Totalement humiliant ! » grogna Messmer, serrant son poing autour de son verre.
« Je comprends ton amertume. »
« Je le savais. Nous avons
combattu côte à côte sur les champs de bataille sanglants de France,
d'Allemagne et d'Indochine. Nous sommes rentrés chez nous en espérant une
nation renouvelée, pour découvrir la France se déchirer dans le chaos
politique. Oui, René ! J'ai accepté ce poste diplomatique comme une
échappatoire délibérée à ma chère France parce que je ne pouvais plus supporter
les querelles sans fin des politiciens, en particulier de ces éléments
dangereux de gauche. »
« J'ai fait à peu près la même
chose », intervint René en faisant tourner le cognac restant dans son verre.
« Ah, oui. Vous avez cherché
refuge et paix d'esprit en Amérique. Mais il a toujours été évident pour ceux
qui vous connaissaient que vous n'avez jamais vraiment cessé de vous inquiéter
pour notre chère France. Vous n'avez jamais cessé de lutter avec les défis
existentiels profonds auxquels notre nation est confrontée. »
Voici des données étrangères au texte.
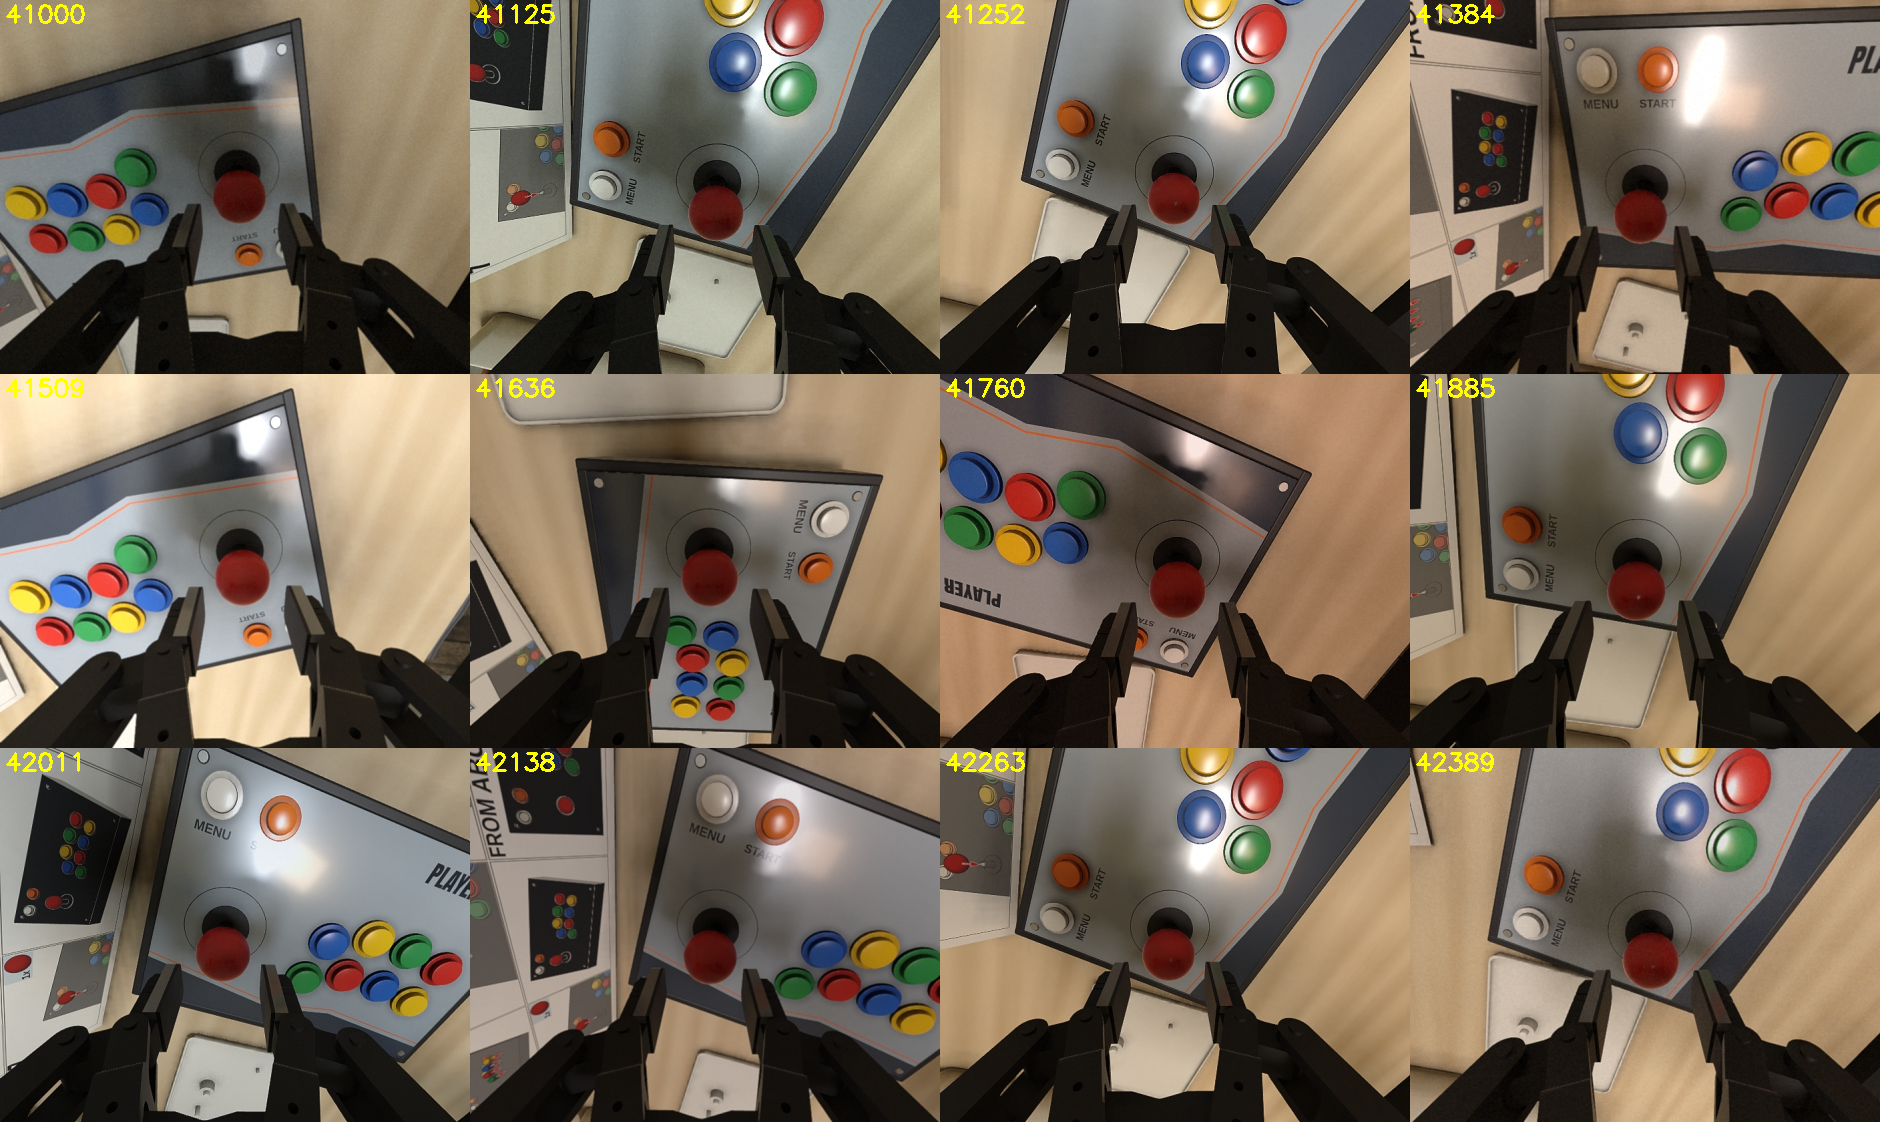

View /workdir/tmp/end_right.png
René hocha lentement la tête, son
expression solennelle. « Certainement ! » murmura-t-il, les yeux à
moitié fermés.
Messmer se redressa soudain,
s'éclaircit la gorge et reprit son travail à lui. « Maintenant, René, le
formidable ! Allons droit au but central de cette réunion. »
« Bien sûr ! »
« Lorsque les rapports de
renseignement ont traversé mon bureau et que j'ai appris vos demandes formelles
persistantes d'être réaffecté au Cameroun, je me suis dit — Voici exactement
l'homme dont nous avons besoin pour cette poudrière. »
« Honnêtement, je ne tiens pas à
compter le nombre de fois où j'ai soumis cette demande avant que quiconque à
Paris ne daigne écouter. »
La voix de Messmer s'adoucit,
perdant son ton bureaucratique. « René, René, René ! Considérez le coût humain.
Ton petit frère, Marc, servait activement là-bas au Cameroun. Combien de sang
et de sacrifices la France pourrait-elle exiger d'une seule famille ? »
René baissa les yeux vers le
liquide ambré sombre dans son verre, secouant la tête en silence.
« Je suis profondément désolé
pour Marc. »
René leva les yeux, la mâchoire
serrée, les yeux brillants d'une détermination froide et résolue. « Il est
mort, et nous avons une guerre à gagner. Ces bandits soutenus par les
communistes dans les jungles et les prairies là-bas ne doivent pas être autorisés
à réussir. »
« Je suis heureux que tu sois
engagé envers la terre pour laquelle ton frère a sacrifié sa vie. La Nouvelle
France ne se laissera pas pousser à fuir le Cameroun français ou l'Algérie
alors que la France dirigée par la gauche abandonnait l'Indochine aux bandits
rouges de Ho Chi Minh. Le général Charles De Gaulle est de retour, et
notre gloire. »
« J'aime ton langage », dit René
en sirotant son brandy et en se léchant les lèvres.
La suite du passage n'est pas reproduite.